Market surveillance is the mechanism by which member state authorities check that products sold in the EU are compliant with the union’s various regulations and standards, such as the machinery directive (covering product safety) and environmental legislation, such as emissions requirements.

As with the Machinery Directive, the EU doesn’t directly enforce market surveillance. Instead, it sets the framework, the final deliverable, and the benchmarks, which are then implemented and enforced by member states. In some member states, like Germany, enforcement is carried out by the country’s different federal states; in others, such as France, national agencies implement market surveillance.

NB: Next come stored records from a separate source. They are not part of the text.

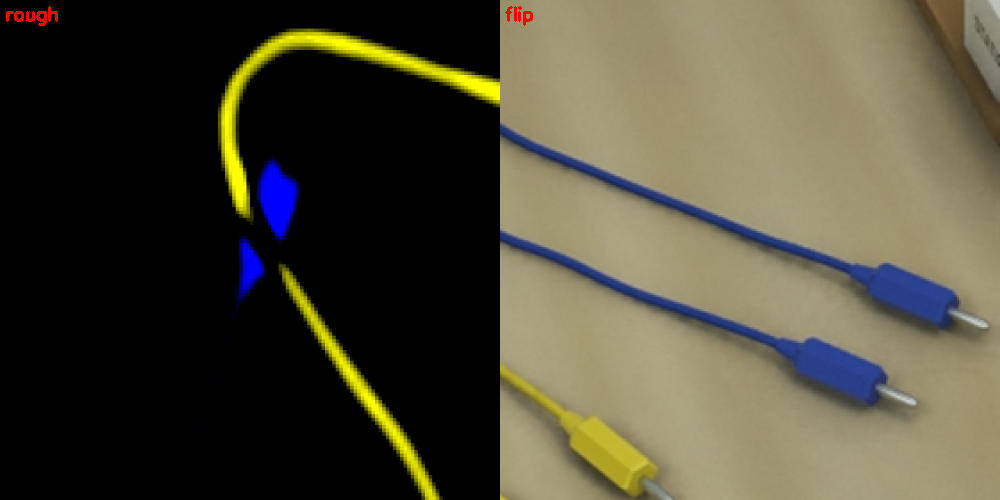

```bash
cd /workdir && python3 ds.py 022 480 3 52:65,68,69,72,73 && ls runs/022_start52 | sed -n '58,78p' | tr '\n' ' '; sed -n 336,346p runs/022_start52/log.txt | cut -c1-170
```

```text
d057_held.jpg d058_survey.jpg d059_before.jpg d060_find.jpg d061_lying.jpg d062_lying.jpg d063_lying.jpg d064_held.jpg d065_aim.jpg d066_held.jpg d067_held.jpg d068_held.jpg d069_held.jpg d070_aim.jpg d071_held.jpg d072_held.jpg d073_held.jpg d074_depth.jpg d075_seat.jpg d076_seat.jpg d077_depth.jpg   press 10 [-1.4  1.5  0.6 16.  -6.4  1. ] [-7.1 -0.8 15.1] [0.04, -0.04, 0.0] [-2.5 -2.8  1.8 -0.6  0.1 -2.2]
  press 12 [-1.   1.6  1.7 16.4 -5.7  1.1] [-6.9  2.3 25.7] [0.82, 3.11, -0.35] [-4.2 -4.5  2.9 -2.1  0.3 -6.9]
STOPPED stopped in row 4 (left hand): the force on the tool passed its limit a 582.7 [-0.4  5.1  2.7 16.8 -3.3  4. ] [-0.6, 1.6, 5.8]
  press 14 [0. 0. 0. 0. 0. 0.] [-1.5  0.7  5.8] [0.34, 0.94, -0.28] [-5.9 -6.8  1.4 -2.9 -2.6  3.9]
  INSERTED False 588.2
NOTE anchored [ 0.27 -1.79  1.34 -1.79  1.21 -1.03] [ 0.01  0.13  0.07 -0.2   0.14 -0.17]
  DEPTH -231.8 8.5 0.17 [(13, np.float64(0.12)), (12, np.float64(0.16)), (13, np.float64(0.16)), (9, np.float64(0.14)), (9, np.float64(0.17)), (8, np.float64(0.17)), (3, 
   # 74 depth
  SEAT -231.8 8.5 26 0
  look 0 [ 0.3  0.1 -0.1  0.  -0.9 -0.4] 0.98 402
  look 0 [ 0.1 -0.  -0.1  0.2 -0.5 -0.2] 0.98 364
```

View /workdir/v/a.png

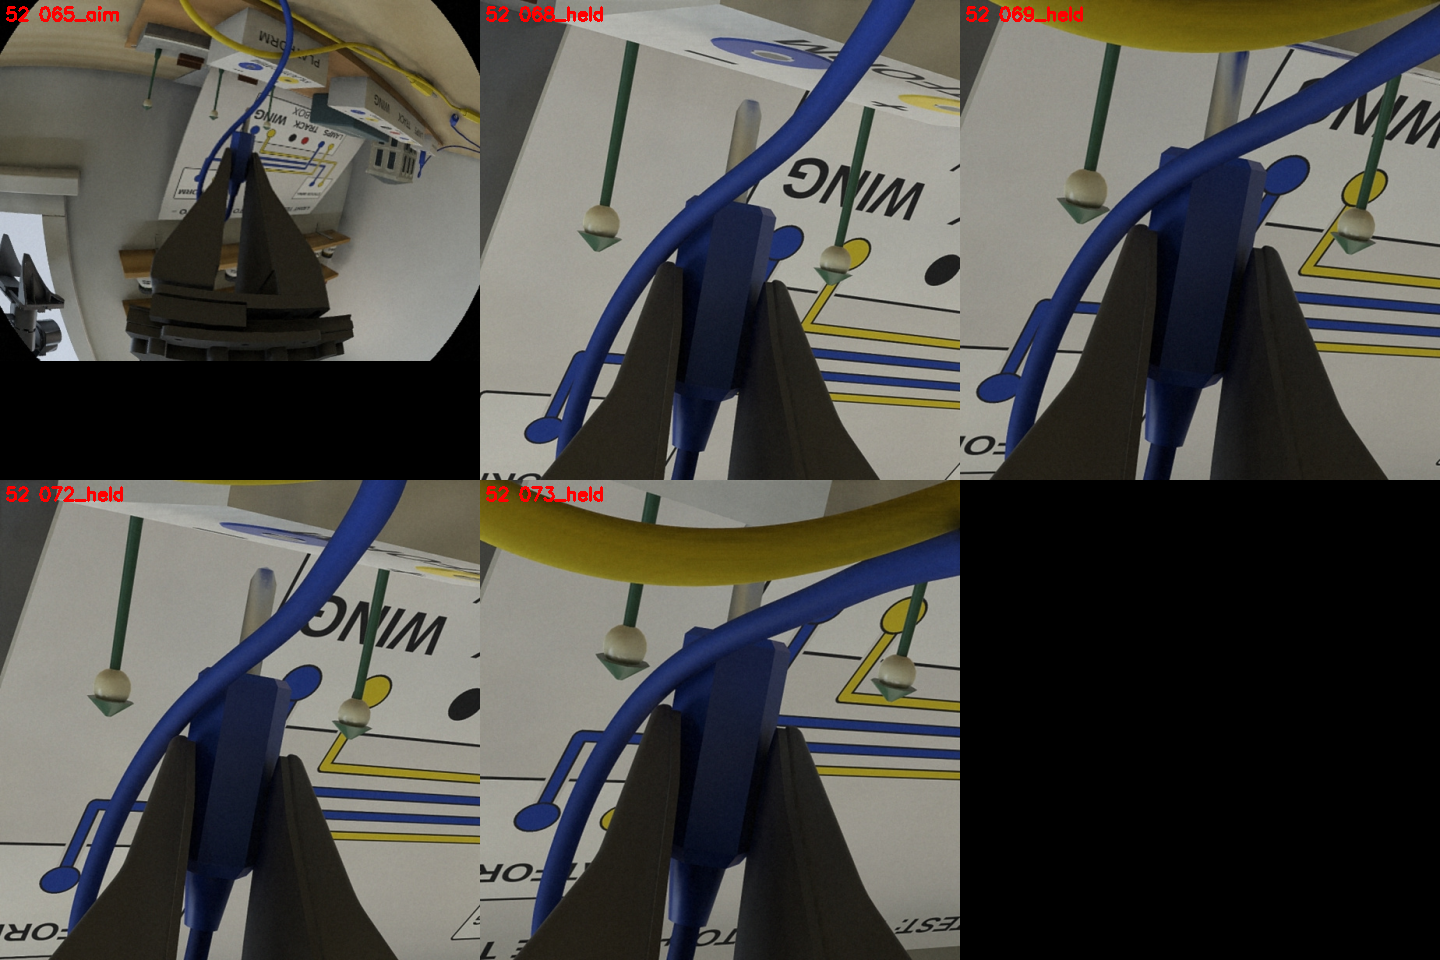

Different regulatory requirements may be enforced by different types of public bodies: some by environment agencies, some by customs, others by occupational or public health bodies.

With this much variance in how machinery is checked, having a clear framework for market surveillance is vital. So far, market surveillance has been focussed more on the safety of consumer goods. Given the risks and value associated with heavy machinery, it is a mistake not to take an EU-wide approach to them.

The FEM, CECE and the other associations have been working within the EU’s often difficult bureaucracy to make sure a sensible proposal is adopted. Within the EU, proposals are put forward by the European Commission, and then voted on by the directly elected EU parliament and by the European Council, representing member states. When the EU Commission put forward a new market surveillance package in February 2013, the associations supported it, and worked with the European parliament to refine it, making sure industry’s concerns were addressed in the version moved forward by parliament.

The problem came with the move to the European Council. The other proposal of the package, on consumer product safety, included rules on indication of origin labelling. The Council is roughly split between southern countries like Italy and France that support provisions on issues like labelling food stuffs (like regional cheeses) and northern countries like the UK and Germany, which are less keen.

The trade associations, representing capital goods manufacturers, would not be directly affected by this. They have, however, expressed frustration that it is delaying vital work on improving safety and ensuring fair competition. They suggest splitting the package to as to move the market surveillance proposal forward. That seems like a very sensible approach.